Prior to the SCF collapse, the 82-year-old Hubbard enjoyed a reputation for personal reliability, stability and frugal dealings in the Canterbury region, where his companies were a financial backbone. Unlike other financiers, he was not given to ostentatious displays of personal wealth. When the government instigated statutory management proceedings in June, hundreds of residents in the provincial centre of Timaru marched through the town to demonstrate support for him.

 

However, irregularities are now surfacing. Financial commentator Bernard Hickey noted in the NZ Herald that Hubbard had failed to declare that the Bank of New Zealand had summarily pulled its funding line in mid-2009, and accountants Ernst and Young had overvalued SCF assets by at least $43.7 million in accounts prepared in 2008-9. A 2009 equity injection had been misrepresented as “fresh money” when it was “nothing more than a merry-go round of assets for shares”.

 

Whatever the immediate causes of the SCF collapse, its rise and fall is intimately bound up with international processes centred on the vast expansion of fictitious capital. New Zealand finance companies, which number over 200, prospered like their international counterparts during the first half of the decade amid the turn globally toward financial parasitism and the booming property bubble.

 

These corporations took advantage of market deregulation and an influx of overseas loan money to establish a significant presence, supplying loans to consumers, small and medium enterprises and development projects that the major banks were unprepared to support. According to a recent Massey University research paper, “Examination of NZ Finance Company Failures; the Role of Corporate Governance,” they typically raised funds from the public, taking deposits in the form of fixed-term loans for one to three years, secured by a general charge over the assets of the firm and attracting investors by offering interest rates higher than those of the banks.

 

The expansion was rapid.

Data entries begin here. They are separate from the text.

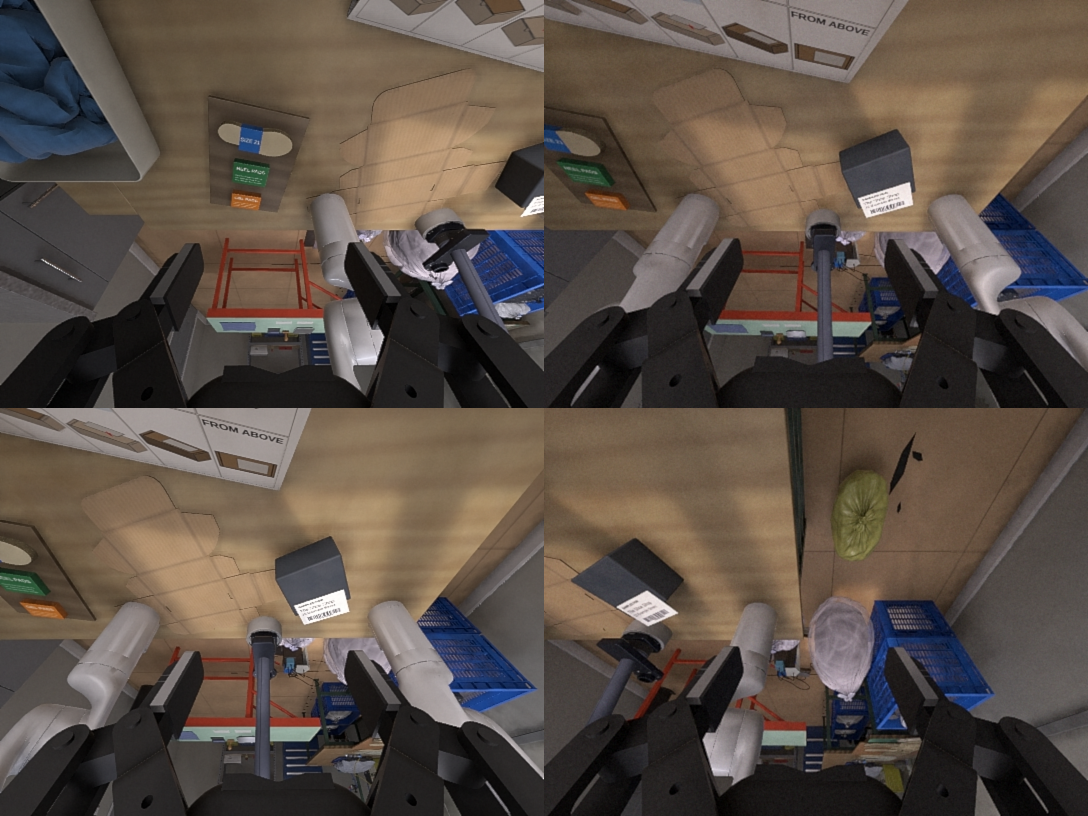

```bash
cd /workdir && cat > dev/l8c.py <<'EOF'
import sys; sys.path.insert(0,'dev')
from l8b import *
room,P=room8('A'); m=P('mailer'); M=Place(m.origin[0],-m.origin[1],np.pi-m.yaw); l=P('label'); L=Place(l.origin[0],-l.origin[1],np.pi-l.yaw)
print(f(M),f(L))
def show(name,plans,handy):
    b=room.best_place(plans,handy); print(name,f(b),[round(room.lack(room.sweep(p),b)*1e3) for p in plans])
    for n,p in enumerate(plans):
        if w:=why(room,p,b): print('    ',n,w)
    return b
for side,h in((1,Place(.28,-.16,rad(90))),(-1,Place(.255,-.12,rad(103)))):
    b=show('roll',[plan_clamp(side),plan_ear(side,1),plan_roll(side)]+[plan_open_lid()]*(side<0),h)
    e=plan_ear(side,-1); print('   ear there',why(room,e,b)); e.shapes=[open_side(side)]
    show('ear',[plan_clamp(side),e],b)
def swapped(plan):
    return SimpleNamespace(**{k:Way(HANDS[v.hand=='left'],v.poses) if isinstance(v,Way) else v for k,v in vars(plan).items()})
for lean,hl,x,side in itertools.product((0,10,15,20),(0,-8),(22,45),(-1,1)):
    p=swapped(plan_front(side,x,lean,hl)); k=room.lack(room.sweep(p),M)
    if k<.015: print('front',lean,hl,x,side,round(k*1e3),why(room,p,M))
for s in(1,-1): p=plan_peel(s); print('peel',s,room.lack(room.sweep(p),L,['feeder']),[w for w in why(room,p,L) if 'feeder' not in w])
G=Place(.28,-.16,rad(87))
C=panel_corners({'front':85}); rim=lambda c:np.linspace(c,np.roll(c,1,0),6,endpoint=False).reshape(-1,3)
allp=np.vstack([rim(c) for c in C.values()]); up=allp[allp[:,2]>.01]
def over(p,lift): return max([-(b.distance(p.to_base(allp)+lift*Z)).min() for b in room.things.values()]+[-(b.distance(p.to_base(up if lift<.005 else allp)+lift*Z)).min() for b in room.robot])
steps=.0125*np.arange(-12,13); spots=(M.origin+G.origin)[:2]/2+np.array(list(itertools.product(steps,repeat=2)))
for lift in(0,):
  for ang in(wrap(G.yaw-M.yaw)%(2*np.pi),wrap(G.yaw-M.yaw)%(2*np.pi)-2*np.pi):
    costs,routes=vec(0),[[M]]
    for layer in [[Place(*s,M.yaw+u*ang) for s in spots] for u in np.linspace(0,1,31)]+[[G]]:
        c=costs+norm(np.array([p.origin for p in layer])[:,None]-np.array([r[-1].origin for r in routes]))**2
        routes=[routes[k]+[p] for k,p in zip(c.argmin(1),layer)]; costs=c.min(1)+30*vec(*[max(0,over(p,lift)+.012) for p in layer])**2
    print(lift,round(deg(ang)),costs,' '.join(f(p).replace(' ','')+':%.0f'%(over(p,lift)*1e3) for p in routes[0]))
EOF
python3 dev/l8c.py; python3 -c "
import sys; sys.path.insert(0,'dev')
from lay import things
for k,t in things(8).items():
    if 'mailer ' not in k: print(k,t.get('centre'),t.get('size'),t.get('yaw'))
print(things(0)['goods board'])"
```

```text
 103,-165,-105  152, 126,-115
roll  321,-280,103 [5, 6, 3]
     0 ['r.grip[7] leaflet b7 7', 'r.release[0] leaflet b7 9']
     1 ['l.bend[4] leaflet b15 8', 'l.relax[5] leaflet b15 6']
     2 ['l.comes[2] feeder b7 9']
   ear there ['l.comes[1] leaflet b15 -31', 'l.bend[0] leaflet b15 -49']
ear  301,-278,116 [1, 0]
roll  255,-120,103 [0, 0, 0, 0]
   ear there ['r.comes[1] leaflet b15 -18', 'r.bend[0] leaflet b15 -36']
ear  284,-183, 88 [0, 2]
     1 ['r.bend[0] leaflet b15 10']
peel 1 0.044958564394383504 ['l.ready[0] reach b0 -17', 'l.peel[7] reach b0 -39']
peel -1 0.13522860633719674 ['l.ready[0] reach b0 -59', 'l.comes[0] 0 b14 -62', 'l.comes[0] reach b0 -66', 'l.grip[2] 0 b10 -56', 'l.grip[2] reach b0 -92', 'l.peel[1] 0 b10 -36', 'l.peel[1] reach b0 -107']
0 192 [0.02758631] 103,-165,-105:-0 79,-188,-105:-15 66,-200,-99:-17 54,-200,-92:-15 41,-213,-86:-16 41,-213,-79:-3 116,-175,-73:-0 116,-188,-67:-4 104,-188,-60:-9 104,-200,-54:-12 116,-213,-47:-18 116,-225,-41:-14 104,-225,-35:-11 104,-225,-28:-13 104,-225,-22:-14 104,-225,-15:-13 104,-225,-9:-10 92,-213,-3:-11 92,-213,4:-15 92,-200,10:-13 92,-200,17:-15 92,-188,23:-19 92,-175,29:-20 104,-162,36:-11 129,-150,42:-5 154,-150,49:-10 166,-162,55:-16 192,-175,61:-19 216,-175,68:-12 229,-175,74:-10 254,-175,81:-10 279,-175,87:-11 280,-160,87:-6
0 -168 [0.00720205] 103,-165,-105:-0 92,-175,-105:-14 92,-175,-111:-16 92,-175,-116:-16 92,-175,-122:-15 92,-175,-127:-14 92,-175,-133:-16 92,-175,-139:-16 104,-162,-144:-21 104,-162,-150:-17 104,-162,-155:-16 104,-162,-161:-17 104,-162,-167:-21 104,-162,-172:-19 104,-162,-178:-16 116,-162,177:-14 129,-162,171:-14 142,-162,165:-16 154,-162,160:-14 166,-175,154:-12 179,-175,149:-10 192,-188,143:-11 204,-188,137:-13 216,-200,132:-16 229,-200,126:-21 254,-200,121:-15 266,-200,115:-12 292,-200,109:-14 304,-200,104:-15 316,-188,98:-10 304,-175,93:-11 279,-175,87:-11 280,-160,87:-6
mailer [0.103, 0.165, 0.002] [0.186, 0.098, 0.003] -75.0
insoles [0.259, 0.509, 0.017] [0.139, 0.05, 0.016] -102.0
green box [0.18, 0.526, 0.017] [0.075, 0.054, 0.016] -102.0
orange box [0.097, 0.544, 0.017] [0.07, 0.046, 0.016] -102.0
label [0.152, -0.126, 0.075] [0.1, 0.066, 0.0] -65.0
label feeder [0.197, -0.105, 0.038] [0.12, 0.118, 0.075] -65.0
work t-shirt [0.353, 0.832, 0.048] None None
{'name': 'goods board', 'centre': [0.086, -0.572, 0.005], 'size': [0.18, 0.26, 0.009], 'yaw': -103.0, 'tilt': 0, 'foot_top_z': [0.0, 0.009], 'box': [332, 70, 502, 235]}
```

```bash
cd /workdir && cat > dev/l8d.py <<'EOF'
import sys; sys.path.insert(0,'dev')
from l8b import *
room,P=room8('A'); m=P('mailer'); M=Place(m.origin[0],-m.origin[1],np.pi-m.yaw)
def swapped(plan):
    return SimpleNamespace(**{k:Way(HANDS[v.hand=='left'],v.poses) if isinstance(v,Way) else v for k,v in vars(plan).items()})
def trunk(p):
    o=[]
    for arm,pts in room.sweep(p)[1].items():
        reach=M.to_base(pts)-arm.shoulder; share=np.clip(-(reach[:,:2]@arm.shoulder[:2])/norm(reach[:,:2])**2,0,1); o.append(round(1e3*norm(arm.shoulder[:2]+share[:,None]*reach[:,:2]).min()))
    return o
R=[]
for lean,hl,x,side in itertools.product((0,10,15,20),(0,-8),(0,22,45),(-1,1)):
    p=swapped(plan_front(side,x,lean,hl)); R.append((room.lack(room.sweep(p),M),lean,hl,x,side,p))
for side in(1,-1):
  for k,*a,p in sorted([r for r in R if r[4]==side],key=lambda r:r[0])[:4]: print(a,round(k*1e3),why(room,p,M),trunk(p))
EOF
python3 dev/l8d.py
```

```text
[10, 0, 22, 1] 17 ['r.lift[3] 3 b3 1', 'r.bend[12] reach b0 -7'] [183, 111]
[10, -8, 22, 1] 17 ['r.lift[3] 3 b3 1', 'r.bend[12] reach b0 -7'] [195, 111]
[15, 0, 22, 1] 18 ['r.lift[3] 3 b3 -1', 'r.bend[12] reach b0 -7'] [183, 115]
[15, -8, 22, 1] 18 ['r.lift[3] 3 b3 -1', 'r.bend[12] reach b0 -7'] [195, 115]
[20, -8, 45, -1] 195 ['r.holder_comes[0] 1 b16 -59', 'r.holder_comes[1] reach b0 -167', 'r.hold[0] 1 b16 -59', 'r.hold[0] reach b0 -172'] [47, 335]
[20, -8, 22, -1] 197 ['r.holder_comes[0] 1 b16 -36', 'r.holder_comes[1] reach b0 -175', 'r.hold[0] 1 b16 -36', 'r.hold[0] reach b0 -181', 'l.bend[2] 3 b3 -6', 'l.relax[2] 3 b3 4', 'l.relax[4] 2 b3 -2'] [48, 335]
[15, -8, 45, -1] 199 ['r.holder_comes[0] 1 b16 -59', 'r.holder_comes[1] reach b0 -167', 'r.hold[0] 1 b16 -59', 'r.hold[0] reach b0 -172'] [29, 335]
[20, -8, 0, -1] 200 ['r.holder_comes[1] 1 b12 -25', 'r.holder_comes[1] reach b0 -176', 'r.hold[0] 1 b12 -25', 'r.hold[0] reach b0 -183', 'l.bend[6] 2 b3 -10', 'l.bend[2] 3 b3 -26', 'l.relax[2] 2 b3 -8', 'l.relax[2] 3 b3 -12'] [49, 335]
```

Total assets of large finance companies rose from less than $2 billion in 1998 to a peak of $9 billion in 2007. Many over-extended themselves. When Capital and Merchant Finance collapsed in 2007, it had a debt-equity ratio of 17.7. At that time, the industry considered the “safe” figure to be six. SCF was part of the explosion of riskier investments, unbridled credit expansion and insatiable demands for investor returns. In 2000, the company had $400 million in assets, but nine years later this had multiplied by 450 percent.

 

The edifice began to unravel in 2006 with three firms active in the financing of used cars—National Finance, Provincial Finance and Western Bay—forced into receivership. As New Zealand entered recession in 2007, four more were placed in receivership. By the end of that year, the situation had deteriorated with 20 percent of total finance company deposits at risk. With the onset of the global financial crisis in 2008, the number of failed finance companies sharply rose to 48, with over $6 billion in depositors’ funds at risk and many other companies facing substantial liquidity problems.

 

For all the claims about an economic recovery, the SCF failure shows that the deck of cards is continuing to tumble. Meanwhile, attacks on jobs, wages and living standards are being ratcheted up to pay for the crisis and bailouts. Prime Minister Key and Finance Minister English stressed last week that teachers and hospital workers who are involved in industrial action over contract disputes will be expected to settle for paltry pay increases this year. Attacking a recent vote by teachers to strike for a day on September 15, Wellington’s Dominion Post intoned in a recent editorial that the teachers needed to appreciate that the “cupboard is bare”.